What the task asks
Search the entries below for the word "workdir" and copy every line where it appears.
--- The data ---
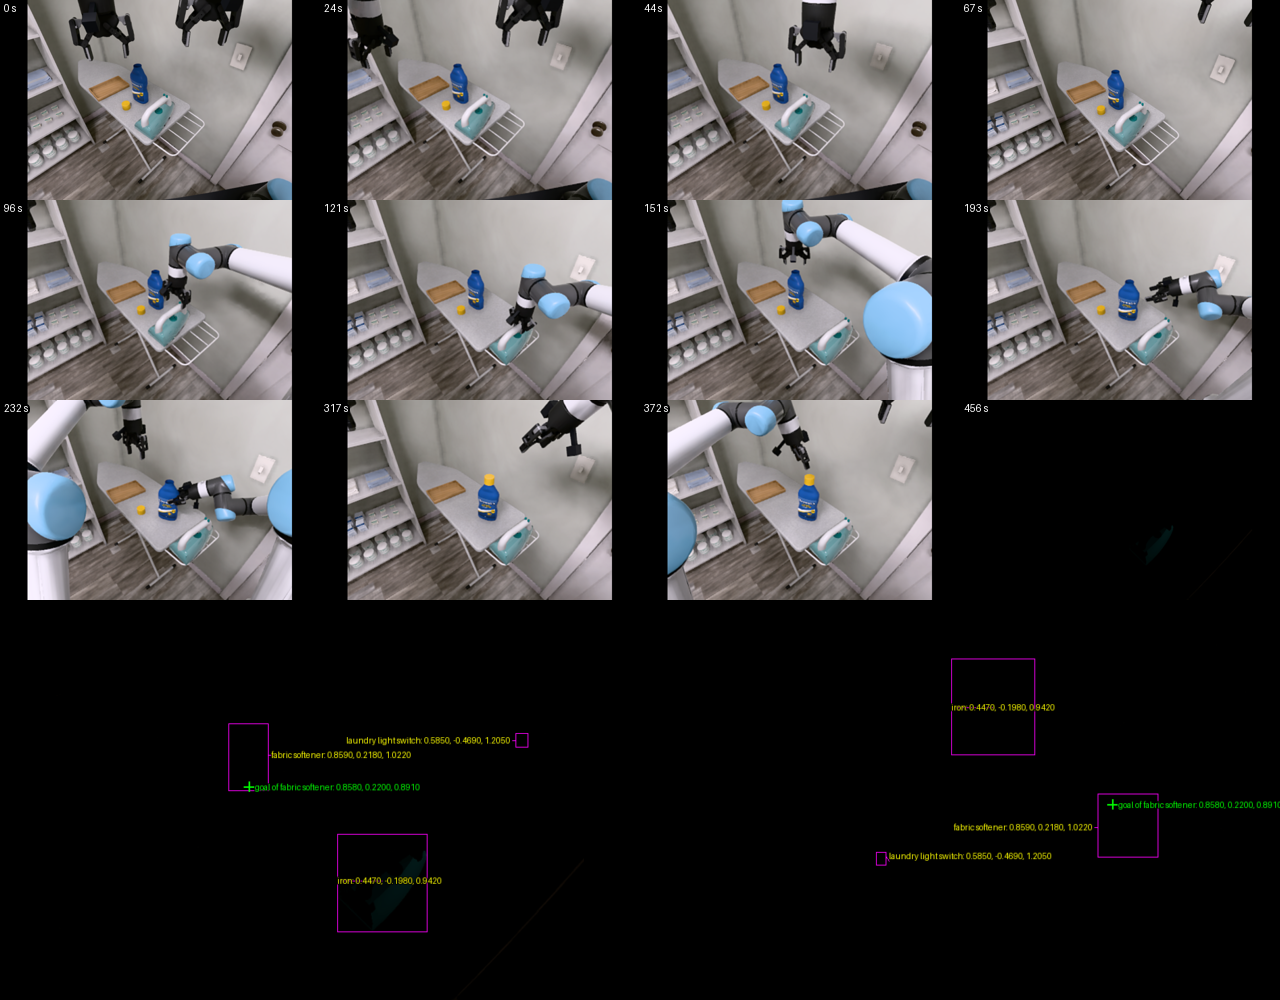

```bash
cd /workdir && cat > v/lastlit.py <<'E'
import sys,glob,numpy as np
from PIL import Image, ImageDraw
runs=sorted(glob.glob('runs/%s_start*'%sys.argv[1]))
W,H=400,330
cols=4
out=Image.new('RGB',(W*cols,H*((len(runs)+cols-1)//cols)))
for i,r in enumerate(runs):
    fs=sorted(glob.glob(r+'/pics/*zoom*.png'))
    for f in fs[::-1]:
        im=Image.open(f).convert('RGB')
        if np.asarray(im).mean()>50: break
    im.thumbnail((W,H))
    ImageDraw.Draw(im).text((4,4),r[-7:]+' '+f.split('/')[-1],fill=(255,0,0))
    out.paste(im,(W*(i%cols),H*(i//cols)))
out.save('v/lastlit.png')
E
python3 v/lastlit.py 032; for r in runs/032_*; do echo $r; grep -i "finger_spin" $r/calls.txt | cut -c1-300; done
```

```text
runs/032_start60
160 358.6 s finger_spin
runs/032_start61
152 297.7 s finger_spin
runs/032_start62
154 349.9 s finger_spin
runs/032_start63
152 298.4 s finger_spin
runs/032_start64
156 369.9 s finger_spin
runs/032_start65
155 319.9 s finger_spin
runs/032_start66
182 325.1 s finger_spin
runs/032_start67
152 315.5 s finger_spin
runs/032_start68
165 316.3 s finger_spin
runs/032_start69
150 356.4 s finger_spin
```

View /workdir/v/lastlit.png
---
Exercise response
cd /workdir && cat > v/lastlit.py <<'E'
View /workdir/v/lastlit.png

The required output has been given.